Ingredients
- 6 tbsp vegetable oil
- 1 large onion, halved and sliced into thin half-moons
- ¼ tsp Hariyali Fennel
- ¼ tsp Bindu Black Mustard
- ¼ tsp nigella seeds
- ⅛ tsp Sugandhi Fenugreek
- ¼ tsp Jodhana Cumin
- 1 tsp garlic paste
- 1 tbsp ginger paste
- 1kg (2 ¼ lb) skinless chicken thighs on the bone
- ½ tsp Pragati Turmeric
- 1 tsp ground Nandini Coriander
- ¼ tsp Kashmiri Chilli powder
- 1kg (2 ¼ lb or 4 cups) plain yogurt
- 1 tsp Surya Salt, or to taste
- 1 fresh green chilli, slit open lengthways; plus extra, chopped, to garnish
- Handful of coriander leaves, chopped, to garnish
Methods
- Heat the oil in a deep, heavy-based saucepan that has a lid over high heat. Take one tip of sliced onion and dip it into the edge of the oil. The oil is hot enough when the onion starts to sizzle immediately. If the onion does not sizzle immediately, wait for a minute and try with another slice of onion. Do not use the previous onion slice for the test, add that slice to the pan with the rest of the sliced onions when the oil is at temperature.
- Fry the onions until golden brown and caramelized, then remove with a slotted spoon and spread over a plate so they don’t become soggy. To the same oil, add all the seed spices at the same time. Wait until you hear the mustard seeds pop, then add the garlic and ginger pastes and stir until fragrant. If the paste is sticking to the pan, add a splash of water to deglaze the pan.
- Add the chicken thighs and seal the meat all over, then add the ground turmeric, coriander, and chilli powder.
- Crush the caramelized onions in a pestle and mortar (or in a bowl with the end of a rolling pin) and mix them with the yogurt, then add the mixture to the pan along with the salt, and bring to the boil.
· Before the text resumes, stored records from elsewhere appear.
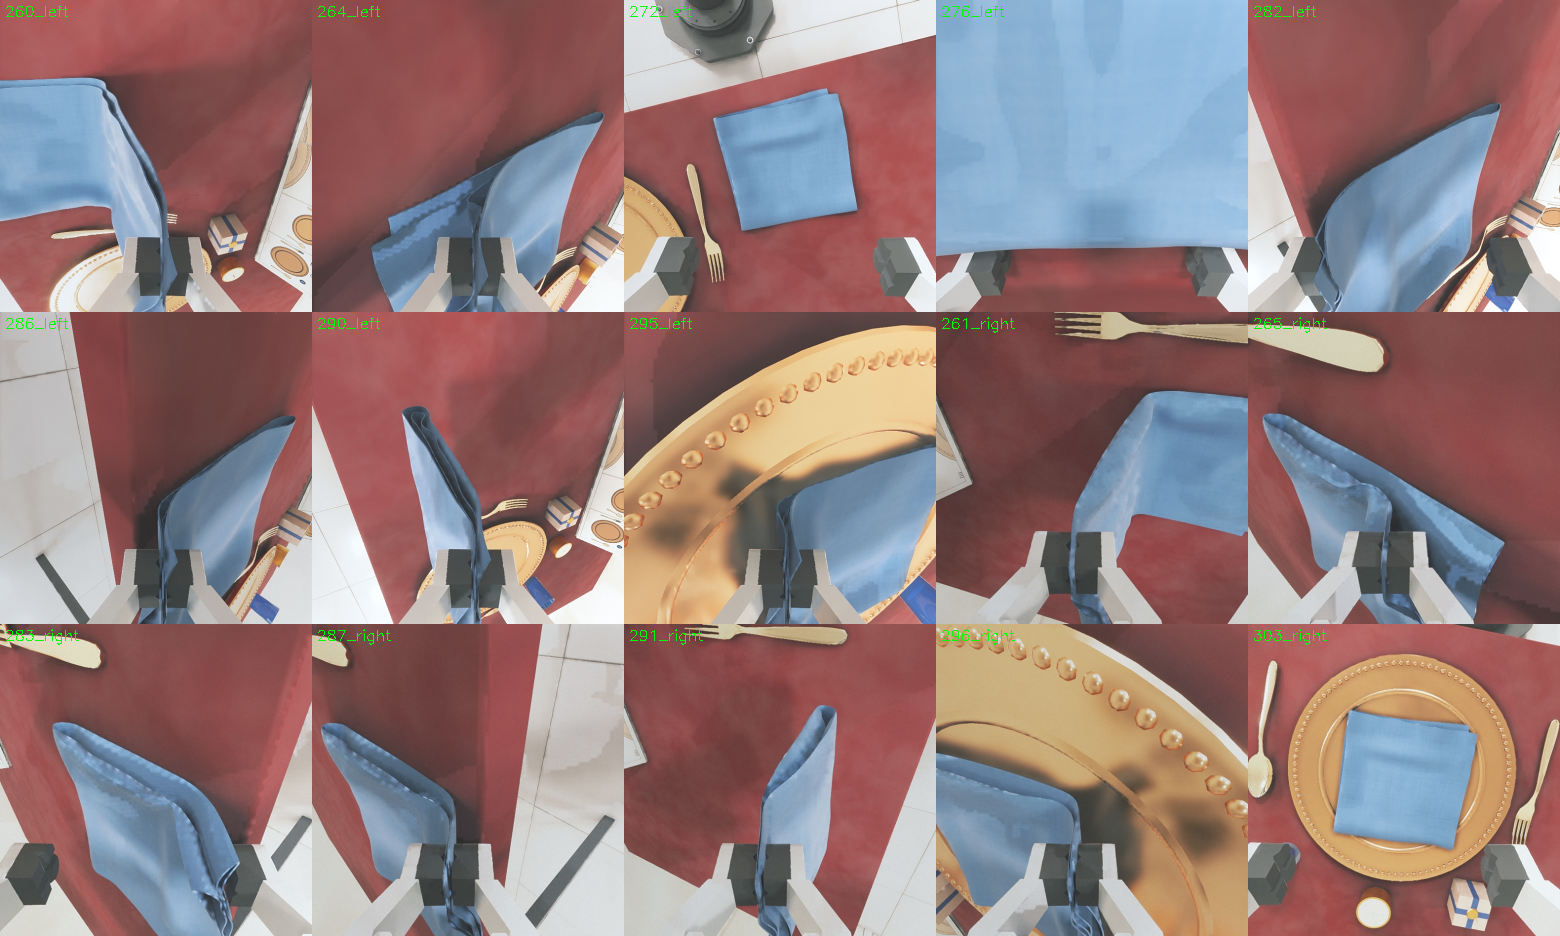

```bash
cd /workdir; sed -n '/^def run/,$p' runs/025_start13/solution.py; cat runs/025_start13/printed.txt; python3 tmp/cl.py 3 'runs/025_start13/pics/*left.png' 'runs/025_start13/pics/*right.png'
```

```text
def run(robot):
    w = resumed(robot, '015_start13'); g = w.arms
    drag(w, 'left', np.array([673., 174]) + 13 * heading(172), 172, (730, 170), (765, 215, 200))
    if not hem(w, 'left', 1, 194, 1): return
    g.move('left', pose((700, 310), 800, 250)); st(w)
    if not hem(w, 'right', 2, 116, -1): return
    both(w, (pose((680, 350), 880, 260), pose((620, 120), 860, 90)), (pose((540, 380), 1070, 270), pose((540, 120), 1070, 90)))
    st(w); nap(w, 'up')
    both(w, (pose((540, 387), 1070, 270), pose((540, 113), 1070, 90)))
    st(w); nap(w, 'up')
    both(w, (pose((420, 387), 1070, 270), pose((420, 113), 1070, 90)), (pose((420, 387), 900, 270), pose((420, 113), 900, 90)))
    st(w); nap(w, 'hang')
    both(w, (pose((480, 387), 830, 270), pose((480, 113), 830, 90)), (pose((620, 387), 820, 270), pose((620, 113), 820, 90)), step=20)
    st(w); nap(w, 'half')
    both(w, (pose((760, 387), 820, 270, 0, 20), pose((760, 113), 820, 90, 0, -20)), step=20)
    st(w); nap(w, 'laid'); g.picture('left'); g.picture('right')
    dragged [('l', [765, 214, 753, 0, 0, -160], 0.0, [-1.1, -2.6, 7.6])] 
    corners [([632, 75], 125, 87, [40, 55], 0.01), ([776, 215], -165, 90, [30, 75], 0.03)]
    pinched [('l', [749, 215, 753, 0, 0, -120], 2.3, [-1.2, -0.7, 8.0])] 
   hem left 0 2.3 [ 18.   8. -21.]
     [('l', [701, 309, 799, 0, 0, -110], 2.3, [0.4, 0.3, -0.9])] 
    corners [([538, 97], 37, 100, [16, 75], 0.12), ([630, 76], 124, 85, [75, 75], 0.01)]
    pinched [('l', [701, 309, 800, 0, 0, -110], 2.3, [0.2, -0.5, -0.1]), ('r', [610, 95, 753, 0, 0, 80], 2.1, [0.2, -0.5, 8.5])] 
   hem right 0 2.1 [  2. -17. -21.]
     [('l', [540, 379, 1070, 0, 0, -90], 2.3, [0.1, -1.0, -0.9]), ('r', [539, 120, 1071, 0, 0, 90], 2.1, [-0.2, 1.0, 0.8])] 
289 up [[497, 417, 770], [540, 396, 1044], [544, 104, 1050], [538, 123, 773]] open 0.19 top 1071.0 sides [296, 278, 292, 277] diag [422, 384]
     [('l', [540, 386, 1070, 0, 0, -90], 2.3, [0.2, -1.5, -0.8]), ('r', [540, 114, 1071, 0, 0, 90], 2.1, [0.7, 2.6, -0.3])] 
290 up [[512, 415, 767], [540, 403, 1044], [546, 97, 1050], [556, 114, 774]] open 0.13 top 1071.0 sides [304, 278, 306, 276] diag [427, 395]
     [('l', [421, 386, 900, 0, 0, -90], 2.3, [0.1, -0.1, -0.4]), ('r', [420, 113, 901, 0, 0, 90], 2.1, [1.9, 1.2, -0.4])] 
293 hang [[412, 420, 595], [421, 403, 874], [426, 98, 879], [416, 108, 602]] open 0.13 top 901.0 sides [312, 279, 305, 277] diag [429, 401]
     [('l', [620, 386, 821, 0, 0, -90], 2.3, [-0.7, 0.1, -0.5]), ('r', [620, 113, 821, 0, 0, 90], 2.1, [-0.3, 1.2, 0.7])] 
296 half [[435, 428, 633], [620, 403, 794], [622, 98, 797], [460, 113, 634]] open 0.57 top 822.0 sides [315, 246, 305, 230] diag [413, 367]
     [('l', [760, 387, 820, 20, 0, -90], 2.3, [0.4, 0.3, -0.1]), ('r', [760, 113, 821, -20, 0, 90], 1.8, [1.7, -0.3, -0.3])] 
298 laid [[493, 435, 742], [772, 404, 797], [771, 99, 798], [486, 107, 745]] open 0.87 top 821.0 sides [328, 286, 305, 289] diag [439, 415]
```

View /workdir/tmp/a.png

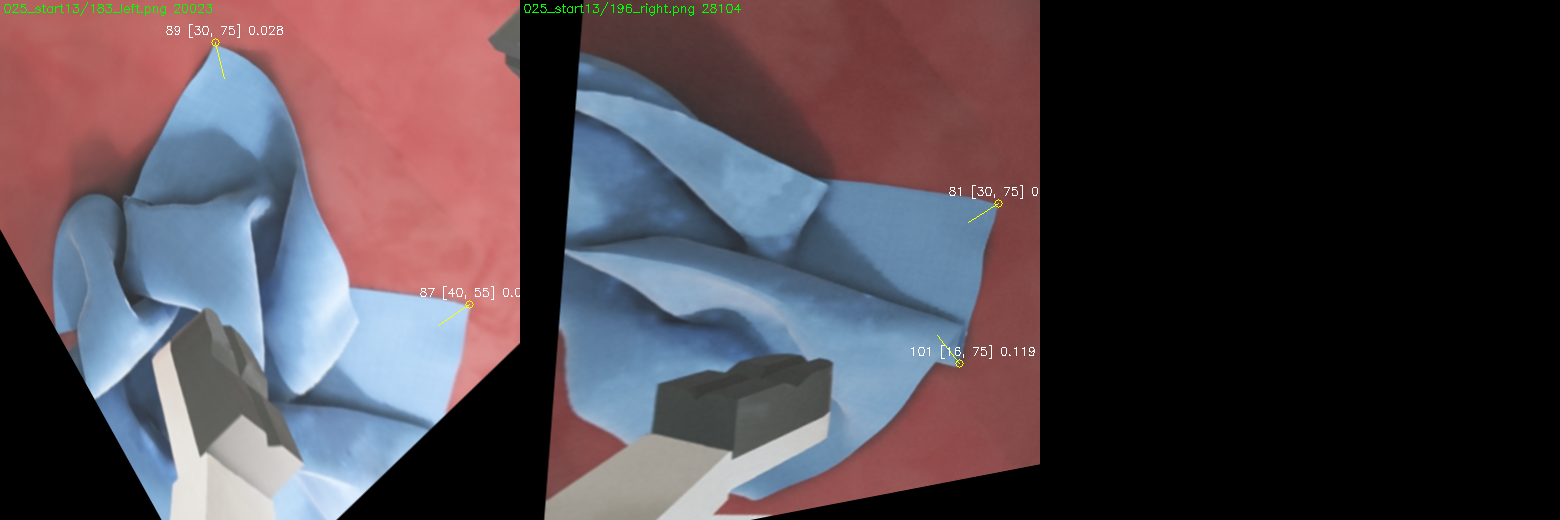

- Cover the pan and reduce to a simmer for 30 minutes. Remove the lid, add the slit chilli and continue to cook uncovered for a further 30 minutes, stirring the chicken until the sauce clings to the meat.
- Taste for seasoning and adjust if required. Garnish with chopped green chillies and coriander, and serve with rice and salad.